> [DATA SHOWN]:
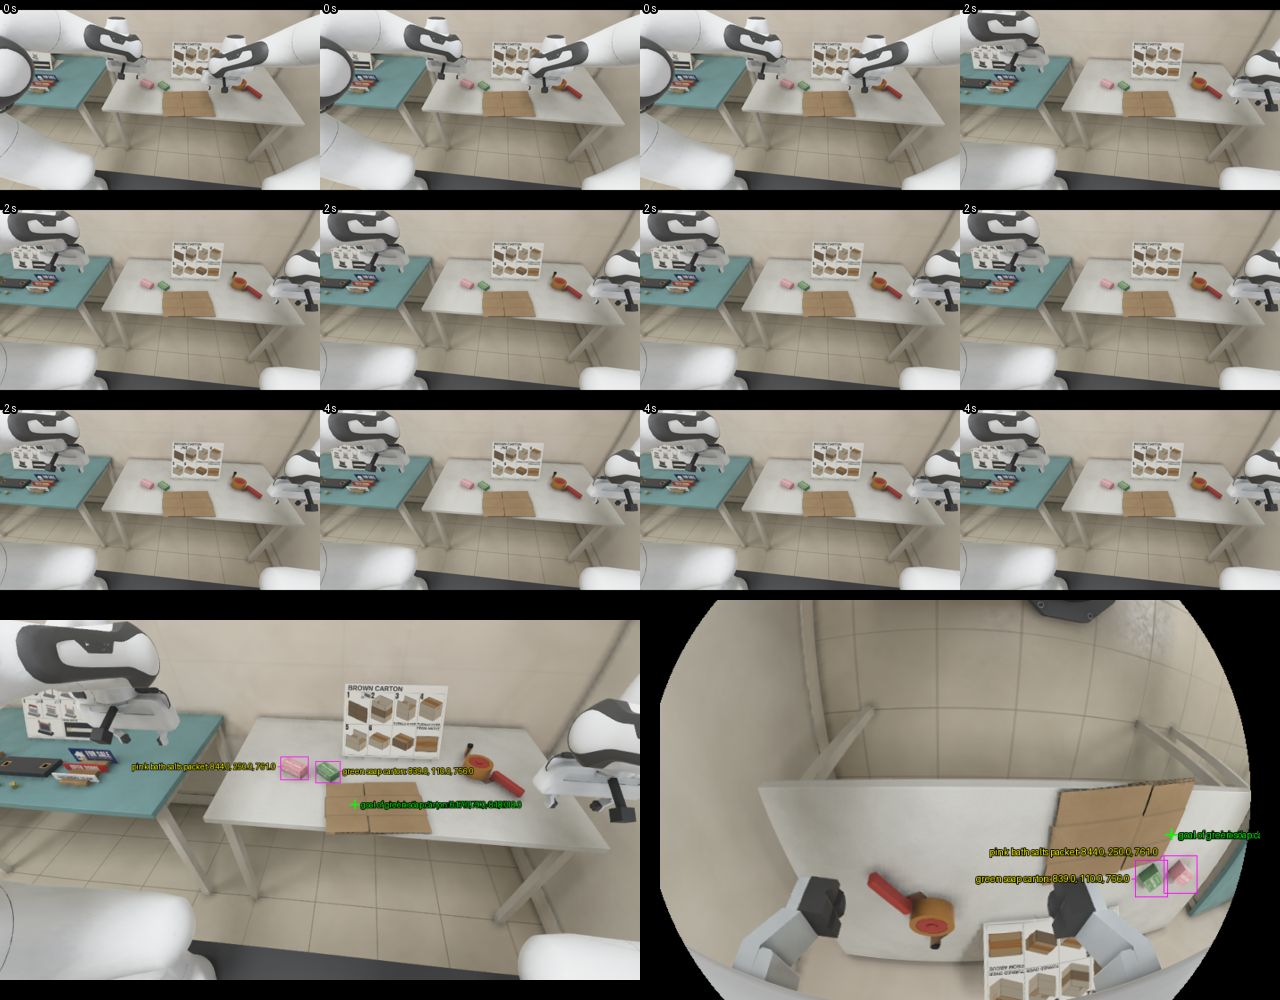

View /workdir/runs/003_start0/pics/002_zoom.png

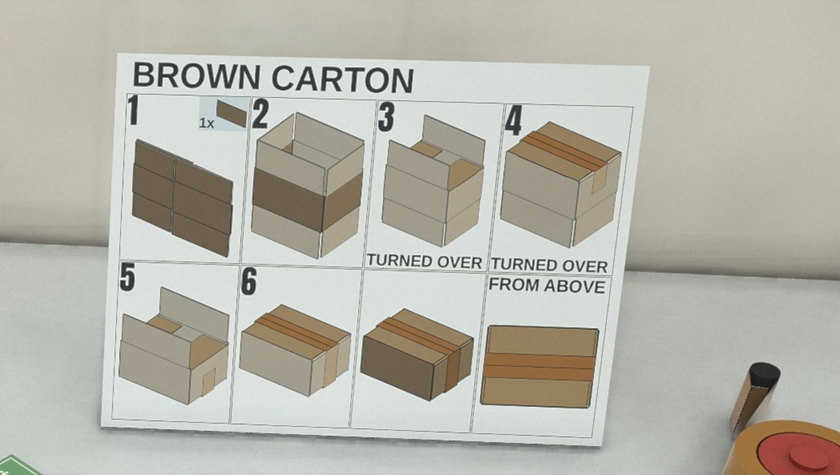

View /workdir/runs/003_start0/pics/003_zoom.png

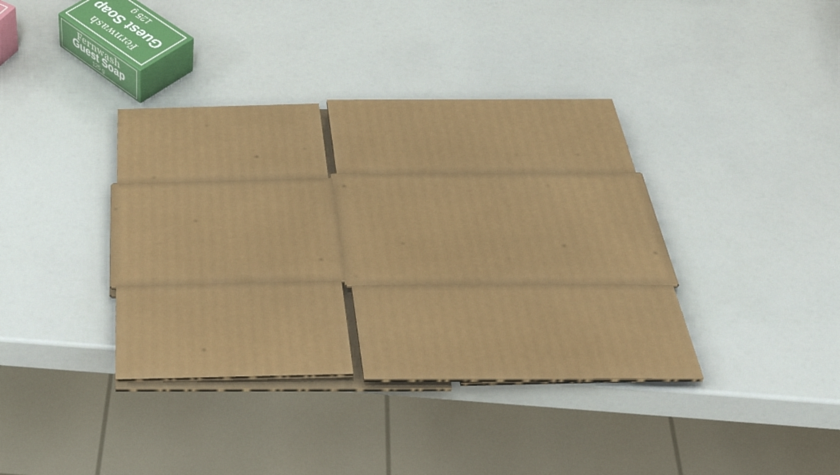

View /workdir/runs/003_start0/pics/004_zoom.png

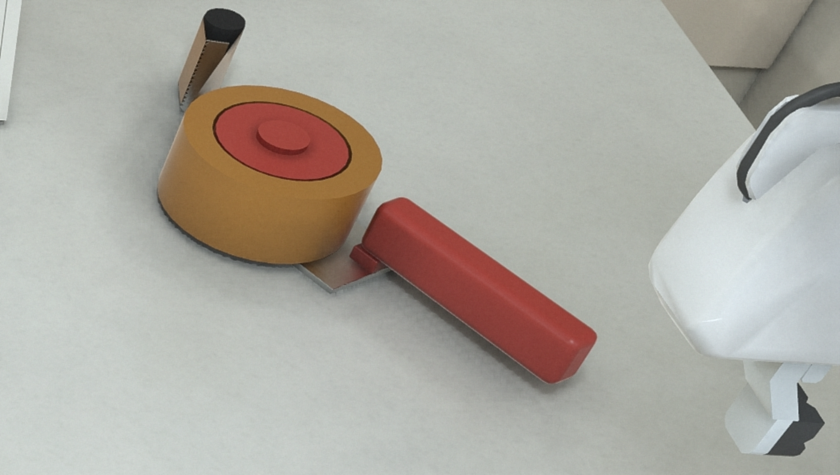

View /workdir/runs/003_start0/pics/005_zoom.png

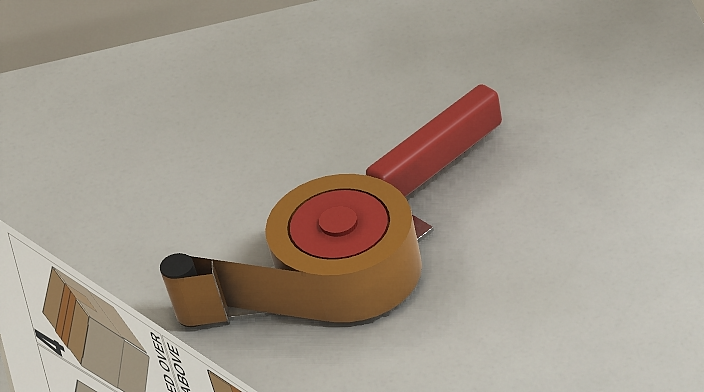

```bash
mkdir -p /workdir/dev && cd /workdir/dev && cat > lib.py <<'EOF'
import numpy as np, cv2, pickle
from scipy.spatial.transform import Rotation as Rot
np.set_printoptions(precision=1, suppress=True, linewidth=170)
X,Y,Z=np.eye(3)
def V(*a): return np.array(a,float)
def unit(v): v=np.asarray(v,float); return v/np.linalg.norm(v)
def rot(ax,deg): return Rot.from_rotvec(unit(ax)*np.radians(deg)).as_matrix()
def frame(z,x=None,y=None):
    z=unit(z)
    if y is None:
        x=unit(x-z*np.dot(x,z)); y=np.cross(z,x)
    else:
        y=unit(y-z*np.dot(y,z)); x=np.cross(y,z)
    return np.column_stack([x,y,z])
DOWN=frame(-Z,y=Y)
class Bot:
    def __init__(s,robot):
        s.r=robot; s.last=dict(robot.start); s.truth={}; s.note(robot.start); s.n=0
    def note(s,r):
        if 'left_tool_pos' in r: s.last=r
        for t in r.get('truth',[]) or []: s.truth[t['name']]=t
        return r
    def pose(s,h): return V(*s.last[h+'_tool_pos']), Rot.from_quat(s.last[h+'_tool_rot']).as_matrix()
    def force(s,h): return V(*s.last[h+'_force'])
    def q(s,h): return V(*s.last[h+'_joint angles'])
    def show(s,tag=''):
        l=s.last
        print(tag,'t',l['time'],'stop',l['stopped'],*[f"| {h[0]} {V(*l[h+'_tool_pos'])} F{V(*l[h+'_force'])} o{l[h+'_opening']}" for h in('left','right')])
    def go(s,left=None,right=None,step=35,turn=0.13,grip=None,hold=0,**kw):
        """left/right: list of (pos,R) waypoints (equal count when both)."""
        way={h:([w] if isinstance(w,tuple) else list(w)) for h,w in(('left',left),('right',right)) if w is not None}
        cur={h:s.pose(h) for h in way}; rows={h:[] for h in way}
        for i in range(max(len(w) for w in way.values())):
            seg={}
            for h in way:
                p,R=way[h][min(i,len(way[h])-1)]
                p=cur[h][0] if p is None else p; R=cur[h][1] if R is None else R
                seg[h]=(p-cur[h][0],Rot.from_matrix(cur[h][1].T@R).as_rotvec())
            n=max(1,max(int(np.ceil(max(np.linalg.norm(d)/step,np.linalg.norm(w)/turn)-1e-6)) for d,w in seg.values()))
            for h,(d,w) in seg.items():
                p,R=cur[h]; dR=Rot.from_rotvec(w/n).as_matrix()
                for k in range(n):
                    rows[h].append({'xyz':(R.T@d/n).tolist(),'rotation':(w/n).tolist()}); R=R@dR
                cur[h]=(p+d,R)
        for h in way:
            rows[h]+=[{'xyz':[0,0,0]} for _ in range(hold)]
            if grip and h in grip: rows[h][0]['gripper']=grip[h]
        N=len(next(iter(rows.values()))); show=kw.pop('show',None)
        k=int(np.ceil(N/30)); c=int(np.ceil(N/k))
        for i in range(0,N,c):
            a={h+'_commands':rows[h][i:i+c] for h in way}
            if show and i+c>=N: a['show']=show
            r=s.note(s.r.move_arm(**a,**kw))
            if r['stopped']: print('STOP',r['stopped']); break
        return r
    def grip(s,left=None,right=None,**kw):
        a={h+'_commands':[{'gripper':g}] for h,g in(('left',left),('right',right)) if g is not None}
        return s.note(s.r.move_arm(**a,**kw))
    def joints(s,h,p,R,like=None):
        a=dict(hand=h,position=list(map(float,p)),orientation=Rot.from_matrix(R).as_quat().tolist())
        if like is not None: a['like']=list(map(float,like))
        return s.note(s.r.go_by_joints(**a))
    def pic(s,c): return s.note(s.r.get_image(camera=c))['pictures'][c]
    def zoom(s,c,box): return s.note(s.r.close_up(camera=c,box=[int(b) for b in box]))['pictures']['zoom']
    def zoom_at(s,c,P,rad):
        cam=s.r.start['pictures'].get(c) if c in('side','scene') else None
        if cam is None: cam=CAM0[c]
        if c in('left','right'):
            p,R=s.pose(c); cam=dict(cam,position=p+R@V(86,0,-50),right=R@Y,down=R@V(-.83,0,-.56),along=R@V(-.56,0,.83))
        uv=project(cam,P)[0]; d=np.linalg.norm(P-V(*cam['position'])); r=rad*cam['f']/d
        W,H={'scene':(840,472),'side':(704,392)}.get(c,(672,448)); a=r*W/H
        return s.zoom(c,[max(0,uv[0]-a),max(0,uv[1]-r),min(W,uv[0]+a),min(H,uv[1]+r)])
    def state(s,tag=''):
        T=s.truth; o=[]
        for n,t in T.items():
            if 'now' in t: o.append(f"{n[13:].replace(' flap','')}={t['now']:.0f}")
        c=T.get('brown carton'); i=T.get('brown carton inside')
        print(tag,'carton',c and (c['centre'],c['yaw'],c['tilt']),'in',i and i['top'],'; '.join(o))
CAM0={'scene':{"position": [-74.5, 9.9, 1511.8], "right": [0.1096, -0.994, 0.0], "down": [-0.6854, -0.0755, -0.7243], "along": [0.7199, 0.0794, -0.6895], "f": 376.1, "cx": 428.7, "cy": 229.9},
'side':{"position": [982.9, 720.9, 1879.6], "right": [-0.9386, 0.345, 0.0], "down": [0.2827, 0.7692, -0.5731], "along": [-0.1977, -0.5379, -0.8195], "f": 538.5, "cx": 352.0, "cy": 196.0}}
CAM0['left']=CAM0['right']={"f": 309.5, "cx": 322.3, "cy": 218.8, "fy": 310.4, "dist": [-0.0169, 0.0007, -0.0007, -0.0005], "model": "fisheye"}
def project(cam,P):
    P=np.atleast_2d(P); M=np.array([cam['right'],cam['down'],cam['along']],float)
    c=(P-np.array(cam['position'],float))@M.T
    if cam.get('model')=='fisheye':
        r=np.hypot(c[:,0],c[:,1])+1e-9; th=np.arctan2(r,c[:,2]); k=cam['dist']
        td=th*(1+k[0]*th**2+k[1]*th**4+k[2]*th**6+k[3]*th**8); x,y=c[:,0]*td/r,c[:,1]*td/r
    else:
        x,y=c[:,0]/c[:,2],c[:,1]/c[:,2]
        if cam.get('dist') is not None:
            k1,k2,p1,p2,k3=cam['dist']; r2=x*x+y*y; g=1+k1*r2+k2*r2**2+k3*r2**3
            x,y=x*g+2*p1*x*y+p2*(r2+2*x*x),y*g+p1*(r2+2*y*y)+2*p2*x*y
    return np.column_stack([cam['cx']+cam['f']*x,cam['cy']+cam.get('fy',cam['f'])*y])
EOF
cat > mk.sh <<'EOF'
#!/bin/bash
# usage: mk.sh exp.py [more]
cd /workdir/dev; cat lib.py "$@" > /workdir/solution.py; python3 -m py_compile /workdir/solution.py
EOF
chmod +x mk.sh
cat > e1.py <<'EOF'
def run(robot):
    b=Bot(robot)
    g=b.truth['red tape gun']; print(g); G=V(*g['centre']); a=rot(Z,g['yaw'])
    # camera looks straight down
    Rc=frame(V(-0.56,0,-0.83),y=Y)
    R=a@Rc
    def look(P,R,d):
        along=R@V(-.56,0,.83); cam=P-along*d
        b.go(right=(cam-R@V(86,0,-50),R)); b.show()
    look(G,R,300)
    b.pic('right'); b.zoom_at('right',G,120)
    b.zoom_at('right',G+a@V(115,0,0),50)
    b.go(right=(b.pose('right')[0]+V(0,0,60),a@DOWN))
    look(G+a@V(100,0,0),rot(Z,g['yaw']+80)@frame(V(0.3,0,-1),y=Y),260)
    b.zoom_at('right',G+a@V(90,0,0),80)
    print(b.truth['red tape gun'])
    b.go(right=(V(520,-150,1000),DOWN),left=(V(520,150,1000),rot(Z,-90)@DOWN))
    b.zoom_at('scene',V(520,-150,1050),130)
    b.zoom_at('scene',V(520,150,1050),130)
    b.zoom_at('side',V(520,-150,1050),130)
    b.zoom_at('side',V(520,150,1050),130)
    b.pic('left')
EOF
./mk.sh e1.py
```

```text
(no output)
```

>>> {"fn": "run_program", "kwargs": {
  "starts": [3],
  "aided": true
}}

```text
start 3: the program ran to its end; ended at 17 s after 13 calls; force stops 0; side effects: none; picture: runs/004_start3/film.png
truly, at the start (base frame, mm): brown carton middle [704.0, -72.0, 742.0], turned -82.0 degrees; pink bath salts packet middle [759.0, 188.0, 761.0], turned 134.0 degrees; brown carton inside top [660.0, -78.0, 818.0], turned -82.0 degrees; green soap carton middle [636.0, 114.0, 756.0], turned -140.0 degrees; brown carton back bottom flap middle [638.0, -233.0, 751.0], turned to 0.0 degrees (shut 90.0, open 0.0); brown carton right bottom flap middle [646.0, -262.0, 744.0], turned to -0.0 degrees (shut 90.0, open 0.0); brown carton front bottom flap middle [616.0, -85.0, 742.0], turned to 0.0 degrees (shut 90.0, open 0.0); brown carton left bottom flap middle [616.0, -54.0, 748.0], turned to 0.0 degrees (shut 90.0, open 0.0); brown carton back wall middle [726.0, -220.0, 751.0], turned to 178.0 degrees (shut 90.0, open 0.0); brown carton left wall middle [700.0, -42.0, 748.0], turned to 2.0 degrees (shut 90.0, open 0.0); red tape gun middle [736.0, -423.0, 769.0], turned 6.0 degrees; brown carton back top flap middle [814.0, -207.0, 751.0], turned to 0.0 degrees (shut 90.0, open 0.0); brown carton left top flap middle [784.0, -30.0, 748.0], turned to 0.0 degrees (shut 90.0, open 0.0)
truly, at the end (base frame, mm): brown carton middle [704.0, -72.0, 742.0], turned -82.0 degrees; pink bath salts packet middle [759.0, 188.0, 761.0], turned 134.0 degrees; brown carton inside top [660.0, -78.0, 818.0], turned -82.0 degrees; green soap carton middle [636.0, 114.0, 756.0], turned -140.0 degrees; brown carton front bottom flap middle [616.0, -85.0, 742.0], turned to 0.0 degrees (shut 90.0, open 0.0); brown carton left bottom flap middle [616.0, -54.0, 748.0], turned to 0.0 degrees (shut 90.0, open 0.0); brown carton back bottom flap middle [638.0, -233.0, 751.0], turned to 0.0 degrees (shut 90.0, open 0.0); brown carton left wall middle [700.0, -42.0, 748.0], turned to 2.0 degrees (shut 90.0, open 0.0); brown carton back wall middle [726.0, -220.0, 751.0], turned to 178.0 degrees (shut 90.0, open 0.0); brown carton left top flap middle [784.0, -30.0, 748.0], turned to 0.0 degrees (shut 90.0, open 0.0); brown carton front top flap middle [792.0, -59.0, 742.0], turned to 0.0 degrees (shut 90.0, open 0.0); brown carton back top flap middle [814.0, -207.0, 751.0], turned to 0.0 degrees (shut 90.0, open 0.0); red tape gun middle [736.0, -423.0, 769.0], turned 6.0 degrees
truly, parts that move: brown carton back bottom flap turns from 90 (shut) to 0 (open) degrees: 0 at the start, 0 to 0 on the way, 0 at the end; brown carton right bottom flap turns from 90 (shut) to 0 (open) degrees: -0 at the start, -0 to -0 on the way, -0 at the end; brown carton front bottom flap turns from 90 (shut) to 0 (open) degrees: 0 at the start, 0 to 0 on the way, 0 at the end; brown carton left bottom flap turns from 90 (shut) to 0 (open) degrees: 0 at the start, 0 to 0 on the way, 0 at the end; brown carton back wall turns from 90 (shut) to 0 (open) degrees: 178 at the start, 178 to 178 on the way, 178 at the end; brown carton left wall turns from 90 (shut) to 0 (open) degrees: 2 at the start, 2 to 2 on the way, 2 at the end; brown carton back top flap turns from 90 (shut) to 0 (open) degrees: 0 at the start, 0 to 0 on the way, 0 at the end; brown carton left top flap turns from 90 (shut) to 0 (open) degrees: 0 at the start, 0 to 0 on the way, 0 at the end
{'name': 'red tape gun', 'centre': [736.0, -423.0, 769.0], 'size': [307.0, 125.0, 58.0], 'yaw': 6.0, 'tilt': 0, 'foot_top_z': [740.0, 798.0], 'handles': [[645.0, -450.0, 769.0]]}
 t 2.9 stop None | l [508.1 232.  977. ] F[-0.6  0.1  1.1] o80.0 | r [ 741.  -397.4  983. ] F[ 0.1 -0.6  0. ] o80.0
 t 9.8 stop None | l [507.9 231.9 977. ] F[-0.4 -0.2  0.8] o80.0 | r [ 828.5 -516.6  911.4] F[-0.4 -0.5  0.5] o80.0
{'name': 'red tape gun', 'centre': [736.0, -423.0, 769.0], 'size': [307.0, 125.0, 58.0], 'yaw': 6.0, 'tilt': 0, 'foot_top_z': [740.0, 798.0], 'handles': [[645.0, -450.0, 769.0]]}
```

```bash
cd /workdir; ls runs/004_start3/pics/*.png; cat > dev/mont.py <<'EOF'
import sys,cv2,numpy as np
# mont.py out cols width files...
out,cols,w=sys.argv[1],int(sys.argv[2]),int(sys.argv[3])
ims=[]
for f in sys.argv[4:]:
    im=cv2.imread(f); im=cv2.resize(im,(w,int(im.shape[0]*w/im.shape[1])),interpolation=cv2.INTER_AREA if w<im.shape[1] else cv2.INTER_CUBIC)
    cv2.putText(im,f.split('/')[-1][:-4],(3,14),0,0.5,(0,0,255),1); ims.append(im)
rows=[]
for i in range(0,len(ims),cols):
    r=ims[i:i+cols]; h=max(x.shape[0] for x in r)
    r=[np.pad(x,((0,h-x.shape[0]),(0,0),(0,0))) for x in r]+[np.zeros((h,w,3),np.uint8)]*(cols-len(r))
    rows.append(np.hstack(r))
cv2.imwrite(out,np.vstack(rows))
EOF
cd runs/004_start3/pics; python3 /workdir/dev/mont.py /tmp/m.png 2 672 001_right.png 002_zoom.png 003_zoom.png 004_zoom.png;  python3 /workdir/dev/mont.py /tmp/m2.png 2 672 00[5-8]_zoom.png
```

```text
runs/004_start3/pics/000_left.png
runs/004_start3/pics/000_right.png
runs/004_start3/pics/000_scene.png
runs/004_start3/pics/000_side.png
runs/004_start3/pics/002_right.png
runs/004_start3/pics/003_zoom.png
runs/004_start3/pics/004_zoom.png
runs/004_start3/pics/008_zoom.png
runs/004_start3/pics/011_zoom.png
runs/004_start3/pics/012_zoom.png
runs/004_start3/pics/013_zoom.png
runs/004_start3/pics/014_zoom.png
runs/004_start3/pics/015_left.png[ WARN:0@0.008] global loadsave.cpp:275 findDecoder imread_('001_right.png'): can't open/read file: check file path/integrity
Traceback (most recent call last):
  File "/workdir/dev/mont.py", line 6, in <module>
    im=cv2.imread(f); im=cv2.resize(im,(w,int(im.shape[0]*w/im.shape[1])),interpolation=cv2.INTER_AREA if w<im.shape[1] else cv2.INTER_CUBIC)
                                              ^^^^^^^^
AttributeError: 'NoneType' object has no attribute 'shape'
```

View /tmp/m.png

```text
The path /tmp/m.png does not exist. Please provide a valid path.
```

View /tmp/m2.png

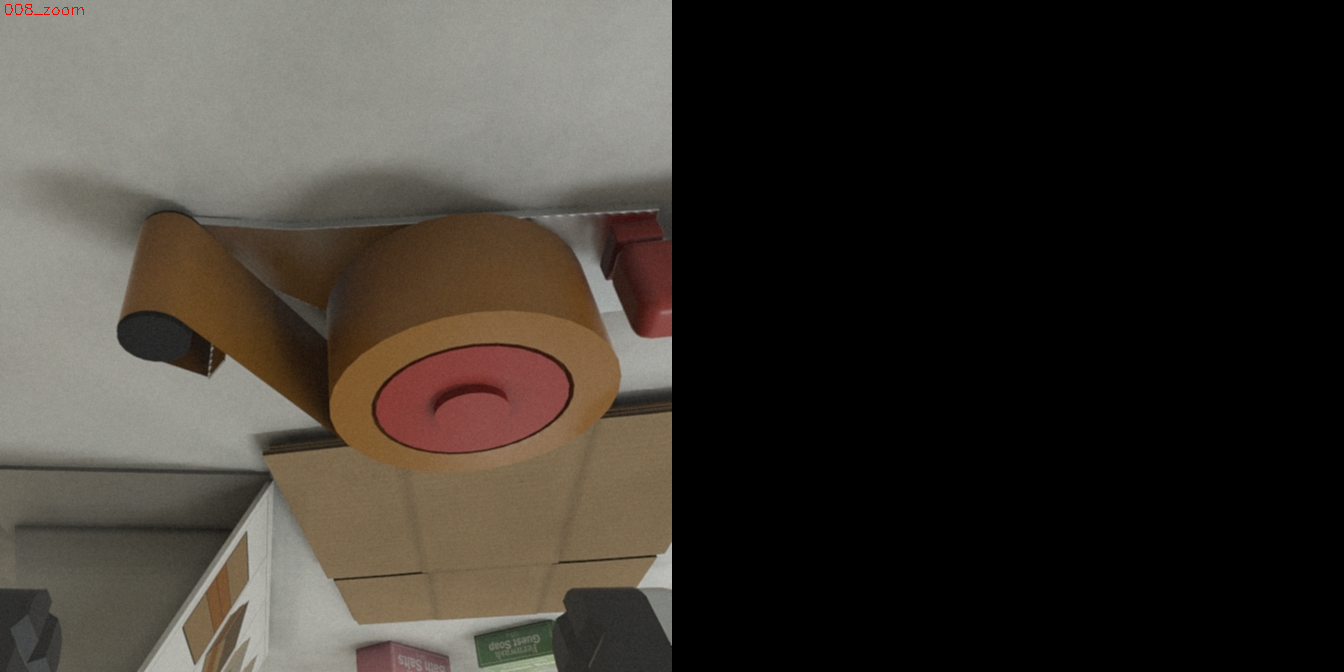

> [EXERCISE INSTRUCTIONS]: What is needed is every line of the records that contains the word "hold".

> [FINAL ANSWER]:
    def go(s,left=None,right=None,step=35,turn=0.13,grip=None,hold=0,**kw):
            rows[h]+=[{'xyz':[0,0,0]} for _ in range(hold)]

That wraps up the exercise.